Chiba University researchers achieve record CO2-to-methane conversion by balancing light and heat pathways

Japanese researchers clarify how light and heat work together in catalysts to convert CO2 into methane at record-breaking speeds.

By: AXL Media

Published: Apr 16, 2026, 8:00 AM EDT

Source: Information for this report was sourced from Chiba University

The Quest for a Functional Carbon Cycle

With global carbon dioxide emissions reaching a record 37.8 gigatons in 2024, the scientific community is intensifying efforts to transform this greenhouse gas into a valuable energy resource. Researchers at Chiba University have made a significant stride in this field by developing a method to convert CO2 into methane using sunlight and specialized catalysts. While the concept of photocatalytic reduction has existed for years, its practical application has been hindered by low efficiency and a lack of clarity regarding how light actually drives the reaction. Professor Yasuo Izumi, who led the study published in the Journal of the American Chemical Society, notes that identifying the true reaction pathways is essential for overcoming these industrial bottlenecks.

Distinguishing Between Light and Thermal Drivers

The central challenge in light-driven chemistry is determining whether a reaction is powered by true photocatalysis, involving light-induced electron excitation, or by the photothermal effect, where light simply generates heat. To solve this, the Chiba team tested Ru–Ni–ZrO2 and Ni–ZrO2 catalysts under varying light intensities while strictly controlling the surrounding temperature. By using a cooling bath to maintain the system at 295 K, they were able to isolate the photocatalytic effects from the heat-driven ones. Their results showed that when cooling was absent, photothermal effects became dominant, allowing the ruthenium-nickel catalyst to convert CO2 more than 2.7 times faster than its pure nickel counterpart.

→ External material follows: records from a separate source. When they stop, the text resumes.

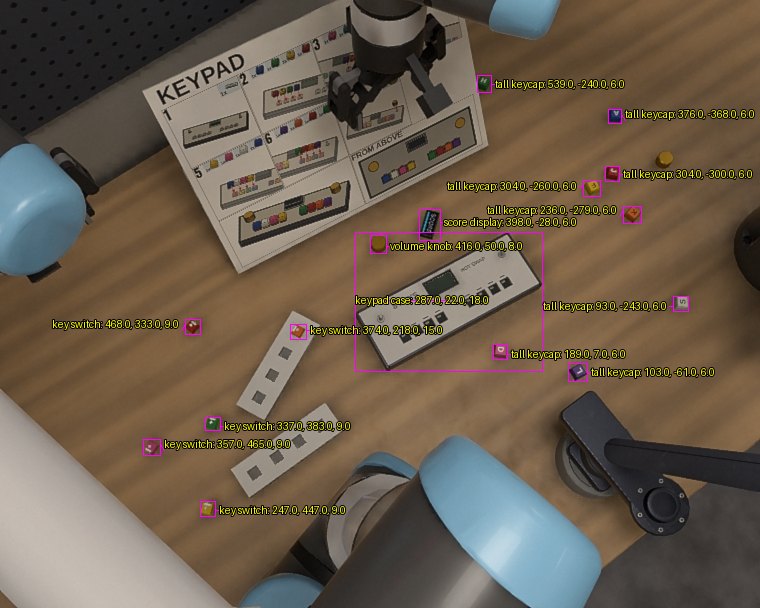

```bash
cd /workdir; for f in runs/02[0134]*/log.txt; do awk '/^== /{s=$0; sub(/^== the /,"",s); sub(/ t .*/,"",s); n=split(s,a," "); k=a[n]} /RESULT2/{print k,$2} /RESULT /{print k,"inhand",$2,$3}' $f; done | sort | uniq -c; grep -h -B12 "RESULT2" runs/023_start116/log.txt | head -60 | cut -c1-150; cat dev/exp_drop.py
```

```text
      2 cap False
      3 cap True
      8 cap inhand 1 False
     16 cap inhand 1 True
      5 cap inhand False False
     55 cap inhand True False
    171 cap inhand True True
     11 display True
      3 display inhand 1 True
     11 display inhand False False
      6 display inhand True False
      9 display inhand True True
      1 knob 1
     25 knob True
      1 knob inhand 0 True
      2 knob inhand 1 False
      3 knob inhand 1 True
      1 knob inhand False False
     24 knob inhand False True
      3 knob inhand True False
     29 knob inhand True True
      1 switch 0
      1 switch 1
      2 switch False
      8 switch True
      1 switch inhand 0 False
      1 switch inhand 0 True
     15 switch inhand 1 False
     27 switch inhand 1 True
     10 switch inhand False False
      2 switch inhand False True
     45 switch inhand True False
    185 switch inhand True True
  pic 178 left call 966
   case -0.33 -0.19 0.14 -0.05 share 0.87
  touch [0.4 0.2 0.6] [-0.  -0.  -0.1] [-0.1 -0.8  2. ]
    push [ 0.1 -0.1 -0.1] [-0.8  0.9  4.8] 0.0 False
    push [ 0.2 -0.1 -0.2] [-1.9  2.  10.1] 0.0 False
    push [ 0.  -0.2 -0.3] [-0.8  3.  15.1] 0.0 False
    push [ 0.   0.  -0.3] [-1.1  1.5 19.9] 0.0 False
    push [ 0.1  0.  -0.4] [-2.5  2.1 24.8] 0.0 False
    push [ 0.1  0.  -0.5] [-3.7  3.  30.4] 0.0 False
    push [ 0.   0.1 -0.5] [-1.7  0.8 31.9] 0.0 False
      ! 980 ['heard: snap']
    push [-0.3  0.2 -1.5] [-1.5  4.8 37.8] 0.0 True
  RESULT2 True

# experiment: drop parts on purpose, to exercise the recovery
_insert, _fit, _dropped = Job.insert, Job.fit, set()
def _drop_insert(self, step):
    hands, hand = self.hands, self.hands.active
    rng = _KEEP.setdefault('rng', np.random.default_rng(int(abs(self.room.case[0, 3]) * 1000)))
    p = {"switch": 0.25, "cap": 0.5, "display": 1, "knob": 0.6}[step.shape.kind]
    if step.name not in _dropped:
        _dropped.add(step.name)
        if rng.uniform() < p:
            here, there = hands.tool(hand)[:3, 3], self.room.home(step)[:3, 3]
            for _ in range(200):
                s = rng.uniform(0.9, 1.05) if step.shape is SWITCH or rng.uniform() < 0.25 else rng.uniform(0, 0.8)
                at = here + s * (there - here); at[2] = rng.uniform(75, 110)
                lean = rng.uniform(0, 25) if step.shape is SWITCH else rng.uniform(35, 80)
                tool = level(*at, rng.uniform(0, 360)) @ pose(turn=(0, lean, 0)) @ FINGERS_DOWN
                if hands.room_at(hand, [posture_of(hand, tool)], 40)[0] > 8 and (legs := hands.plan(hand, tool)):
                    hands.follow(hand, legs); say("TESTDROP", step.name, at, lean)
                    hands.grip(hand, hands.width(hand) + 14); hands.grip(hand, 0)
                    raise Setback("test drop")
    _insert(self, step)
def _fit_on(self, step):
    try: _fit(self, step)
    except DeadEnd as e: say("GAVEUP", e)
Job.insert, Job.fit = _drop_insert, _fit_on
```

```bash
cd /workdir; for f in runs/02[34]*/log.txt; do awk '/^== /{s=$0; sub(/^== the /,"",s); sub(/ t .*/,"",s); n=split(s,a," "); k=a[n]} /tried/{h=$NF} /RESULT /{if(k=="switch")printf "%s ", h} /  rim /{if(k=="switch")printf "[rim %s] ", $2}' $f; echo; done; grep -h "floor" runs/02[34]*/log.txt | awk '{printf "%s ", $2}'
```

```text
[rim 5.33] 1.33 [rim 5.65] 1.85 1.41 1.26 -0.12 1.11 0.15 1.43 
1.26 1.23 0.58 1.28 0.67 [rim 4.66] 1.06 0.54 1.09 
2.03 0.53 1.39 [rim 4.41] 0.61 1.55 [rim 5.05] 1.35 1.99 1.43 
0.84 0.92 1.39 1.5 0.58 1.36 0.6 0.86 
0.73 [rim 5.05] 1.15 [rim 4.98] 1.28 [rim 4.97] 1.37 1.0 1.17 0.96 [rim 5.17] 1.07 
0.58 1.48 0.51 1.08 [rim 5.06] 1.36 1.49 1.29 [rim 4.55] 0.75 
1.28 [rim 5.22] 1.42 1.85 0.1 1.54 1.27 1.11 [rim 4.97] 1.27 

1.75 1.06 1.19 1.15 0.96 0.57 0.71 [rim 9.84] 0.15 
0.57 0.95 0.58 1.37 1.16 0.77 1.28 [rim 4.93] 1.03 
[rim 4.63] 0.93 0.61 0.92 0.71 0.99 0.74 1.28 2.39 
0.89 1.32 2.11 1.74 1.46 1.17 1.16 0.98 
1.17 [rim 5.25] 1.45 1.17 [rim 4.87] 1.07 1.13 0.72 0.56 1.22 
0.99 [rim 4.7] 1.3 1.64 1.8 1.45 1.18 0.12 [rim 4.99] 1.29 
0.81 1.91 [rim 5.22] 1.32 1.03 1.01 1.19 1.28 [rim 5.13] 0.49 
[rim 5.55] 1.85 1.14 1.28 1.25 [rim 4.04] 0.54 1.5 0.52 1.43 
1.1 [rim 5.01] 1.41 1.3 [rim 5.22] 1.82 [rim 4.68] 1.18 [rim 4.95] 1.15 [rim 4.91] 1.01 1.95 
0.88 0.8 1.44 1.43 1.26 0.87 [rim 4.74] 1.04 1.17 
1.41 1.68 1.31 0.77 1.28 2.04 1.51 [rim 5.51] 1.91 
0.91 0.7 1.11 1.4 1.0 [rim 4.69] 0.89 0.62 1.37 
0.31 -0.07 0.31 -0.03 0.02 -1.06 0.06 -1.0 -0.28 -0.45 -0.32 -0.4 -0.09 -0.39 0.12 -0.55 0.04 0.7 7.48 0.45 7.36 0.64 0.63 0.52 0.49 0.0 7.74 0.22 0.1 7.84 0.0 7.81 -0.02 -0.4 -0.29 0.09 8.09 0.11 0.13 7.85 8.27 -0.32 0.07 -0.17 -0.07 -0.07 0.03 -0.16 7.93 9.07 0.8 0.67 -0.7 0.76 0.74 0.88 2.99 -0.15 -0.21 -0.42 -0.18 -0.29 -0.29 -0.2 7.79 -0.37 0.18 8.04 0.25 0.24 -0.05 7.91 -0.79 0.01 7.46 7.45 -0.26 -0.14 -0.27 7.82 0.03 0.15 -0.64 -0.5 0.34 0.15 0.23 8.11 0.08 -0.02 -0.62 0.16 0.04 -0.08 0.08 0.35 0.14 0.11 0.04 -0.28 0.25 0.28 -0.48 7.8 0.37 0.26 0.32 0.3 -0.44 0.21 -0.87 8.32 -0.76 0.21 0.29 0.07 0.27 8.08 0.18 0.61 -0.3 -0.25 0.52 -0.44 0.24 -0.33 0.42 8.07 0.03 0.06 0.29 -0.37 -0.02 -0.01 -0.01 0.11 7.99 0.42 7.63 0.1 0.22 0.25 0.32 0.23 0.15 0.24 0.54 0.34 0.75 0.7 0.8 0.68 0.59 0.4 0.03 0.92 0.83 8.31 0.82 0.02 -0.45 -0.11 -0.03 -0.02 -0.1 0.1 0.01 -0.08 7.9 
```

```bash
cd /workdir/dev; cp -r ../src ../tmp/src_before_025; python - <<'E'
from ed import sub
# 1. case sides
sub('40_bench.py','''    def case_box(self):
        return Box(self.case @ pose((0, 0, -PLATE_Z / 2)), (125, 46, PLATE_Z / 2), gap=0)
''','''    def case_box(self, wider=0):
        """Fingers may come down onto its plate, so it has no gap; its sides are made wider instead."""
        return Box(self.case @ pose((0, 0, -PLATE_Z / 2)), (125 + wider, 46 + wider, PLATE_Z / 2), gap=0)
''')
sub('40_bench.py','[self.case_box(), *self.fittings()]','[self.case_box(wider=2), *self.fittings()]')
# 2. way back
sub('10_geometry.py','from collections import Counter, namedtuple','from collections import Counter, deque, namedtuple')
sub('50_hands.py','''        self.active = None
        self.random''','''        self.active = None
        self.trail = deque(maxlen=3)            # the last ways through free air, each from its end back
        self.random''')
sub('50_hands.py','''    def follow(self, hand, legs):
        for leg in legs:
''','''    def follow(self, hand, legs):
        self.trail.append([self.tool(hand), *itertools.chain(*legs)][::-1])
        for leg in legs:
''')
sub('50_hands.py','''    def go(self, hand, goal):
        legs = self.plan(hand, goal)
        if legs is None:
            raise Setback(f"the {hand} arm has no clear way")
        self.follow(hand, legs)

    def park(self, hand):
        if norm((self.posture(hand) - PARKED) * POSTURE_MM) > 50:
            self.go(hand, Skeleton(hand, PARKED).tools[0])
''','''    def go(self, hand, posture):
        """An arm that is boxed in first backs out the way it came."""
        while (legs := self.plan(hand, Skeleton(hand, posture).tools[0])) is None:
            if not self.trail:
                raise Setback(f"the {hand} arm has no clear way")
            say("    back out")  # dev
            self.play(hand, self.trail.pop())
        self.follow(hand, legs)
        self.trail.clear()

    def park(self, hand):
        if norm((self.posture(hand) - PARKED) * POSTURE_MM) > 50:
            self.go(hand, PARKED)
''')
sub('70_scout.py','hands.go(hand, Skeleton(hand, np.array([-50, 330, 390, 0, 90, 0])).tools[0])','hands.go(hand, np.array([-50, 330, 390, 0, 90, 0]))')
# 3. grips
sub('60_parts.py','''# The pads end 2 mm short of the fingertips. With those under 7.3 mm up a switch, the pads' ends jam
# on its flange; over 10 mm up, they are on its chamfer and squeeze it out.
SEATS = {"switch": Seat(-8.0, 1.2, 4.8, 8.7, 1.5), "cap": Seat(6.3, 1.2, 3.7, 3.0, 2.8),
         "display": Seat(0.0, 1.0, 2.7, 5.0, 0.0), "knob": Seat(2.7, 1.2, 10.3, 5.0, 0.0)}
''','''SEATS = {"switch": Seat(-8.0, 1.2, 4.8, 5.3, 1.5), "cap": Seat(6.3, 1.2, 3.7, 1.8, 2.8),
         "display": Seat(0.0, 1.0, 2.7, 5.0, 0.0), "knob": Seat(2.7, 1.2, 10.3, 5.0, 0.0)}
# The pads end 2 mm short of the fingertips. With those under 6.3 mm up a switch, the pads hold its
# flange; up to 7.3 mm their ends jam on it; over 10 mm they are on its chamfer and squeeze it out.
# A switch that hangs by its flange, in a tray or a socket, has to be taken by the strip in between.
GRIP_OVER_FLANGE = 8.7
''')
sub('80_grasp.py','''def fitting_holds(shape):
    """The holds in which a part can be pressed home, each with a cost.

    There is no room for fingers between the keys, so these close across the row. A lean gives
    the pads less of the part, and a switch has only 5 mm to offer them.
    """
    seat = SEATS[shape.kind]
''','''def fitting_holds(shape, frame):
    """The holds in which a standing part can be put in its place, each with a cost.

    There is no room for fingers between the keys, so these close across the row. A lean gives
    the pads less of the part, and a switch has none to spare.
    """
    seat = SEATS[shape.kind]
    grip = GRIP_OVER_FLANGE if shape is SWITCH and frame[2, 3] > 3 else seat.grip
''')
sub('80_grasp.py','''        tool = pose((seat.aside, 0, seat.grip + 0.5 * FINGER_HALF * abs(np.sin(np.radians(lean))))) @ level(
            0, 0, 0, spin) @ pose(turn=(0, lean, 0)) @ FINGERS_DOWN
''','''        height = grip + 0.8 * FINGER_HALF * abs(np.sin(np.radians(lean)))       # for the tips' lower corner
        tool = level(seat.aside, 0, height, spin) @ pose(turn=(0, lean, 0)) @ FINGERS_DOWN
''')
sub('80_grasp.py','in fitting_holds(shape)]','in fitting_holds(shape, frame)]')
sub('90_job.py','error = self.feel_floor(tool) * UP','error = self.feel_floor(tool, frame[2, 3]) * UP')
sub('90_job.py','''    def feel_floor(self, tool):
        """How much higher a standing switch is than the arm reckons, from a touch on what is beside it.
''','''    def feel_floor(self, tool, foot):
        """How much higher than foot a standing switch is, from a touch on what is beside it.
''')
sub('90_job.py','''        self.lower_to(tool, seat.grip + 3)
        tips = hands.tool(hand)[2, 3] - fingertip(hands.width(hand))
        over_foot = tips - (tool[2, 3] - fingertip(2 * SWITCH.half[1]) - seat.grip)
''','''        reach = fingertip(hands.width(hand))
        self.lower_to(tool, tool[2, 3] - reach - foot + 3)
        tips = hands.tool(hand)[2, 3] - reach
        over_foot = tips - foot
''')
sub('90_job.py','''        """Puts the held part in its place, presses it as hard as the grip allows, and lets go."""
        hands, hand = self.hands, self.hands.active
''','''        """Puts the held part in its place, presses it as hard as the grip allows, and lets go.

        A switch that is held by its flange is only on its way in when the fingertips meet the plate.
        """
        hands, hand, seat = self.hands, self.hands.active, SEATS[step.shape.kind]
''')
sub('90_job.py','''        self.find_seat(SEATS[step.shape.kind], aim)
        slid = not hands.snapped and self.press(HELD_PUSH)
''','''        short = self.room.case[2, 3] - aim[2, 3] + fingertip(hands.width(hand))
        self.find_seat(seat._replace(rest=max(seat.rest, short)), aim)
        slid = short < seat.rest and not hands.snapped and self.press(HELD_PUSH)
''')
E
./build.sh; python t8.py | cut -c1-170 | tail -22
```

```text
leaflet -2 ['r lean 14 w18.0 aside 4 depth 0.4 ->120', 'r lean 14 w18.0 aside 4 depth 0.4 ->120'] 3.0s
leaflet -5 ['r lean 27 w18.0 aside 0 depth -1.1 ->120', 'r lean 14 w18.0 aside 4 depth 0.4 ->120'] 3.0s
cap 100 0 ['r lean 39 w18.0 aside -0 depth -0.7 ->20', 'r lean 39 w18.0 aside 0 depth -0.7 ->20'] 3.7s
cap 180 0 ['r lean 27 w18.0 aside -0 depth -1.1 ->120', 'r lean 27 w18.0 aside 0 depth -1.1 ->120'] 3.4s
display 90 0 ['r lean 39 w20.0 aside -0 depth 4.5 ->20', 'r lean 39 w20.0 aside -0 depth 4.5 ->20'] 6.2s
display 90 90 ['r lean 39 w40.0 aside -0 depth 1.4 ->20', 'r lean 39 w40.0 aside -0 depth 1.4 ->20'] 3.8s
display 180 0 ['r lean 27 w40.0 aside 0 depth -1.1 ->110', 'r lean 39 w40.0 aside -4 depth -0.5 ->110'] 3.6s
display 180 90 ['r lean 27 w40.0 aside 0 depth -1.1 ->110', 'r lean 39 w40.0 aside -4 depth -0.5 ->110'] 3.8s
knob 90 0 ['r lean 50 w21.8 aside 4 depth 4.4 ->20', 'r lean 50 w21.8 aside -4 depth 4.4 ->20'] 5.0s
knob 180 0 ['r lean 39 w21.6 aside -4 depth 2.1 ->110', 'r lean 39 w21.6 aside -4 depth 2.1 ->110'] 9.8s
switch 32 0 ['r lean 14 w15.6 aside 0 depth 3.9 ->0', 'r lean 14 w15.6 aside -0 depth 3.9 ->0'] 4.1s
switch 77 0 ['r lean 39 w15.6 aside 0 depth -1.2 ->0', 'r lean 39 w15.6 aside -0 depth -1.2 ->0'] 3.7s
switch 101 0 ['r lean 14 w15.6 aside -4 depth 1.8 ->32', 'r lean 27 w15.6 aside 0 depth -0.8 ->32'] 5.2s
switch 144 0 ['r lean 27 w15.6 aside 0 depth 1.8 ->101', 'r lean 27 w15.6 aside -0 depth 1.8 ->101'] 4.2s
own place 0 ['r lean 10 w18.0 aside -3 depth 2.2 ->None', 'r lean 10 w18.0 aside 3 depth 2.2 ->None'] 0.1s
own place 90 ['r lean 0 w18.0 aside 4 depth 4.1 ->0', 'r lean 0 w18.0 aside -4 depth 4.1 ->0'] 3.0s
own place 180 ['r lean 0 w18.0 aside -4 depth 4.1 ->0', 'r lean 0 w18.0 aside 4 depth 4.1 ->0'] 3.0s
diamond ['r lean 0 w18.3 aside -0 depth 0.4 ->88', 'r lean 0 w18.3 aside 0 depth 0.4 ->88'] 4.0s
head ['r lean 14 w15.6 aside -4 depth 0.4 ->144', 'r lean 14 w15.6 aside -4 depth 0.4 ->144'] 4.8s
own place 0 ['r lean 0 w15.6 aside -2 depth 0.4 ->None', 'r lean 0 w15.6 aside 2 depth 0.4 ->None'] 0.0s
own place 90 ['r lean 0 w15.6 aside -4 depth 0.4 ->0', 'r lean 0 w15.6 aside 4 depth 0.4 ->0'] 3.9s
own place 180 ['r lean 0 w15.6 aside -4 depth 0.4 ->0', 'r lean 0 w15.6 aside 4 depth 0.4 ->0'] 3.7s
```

The Role of Active Sites and Activation Energy

The study revealed that the chemical architecture of the Ru–Ni catalyst significantly lowers the energy barrier for fuel production. On these active sites, CO2 is adsorbed and dissociated into carbon monoxide and oxygen atoms with an activation energy of just 0.45 eV. This is substantially lower than the 0.79 eV required when using nickel alone. This energetic modulation allows for a more efficient breakdown of the CO2 molecule, which is notoriously stable and difficult to split. The researchers found that under intense irradiation, localized "hotspots" form on the nickel surfaces, where temperatures can surge to 126 °C, further accelerating the formation of methane beyond what simple ambient heating would allow.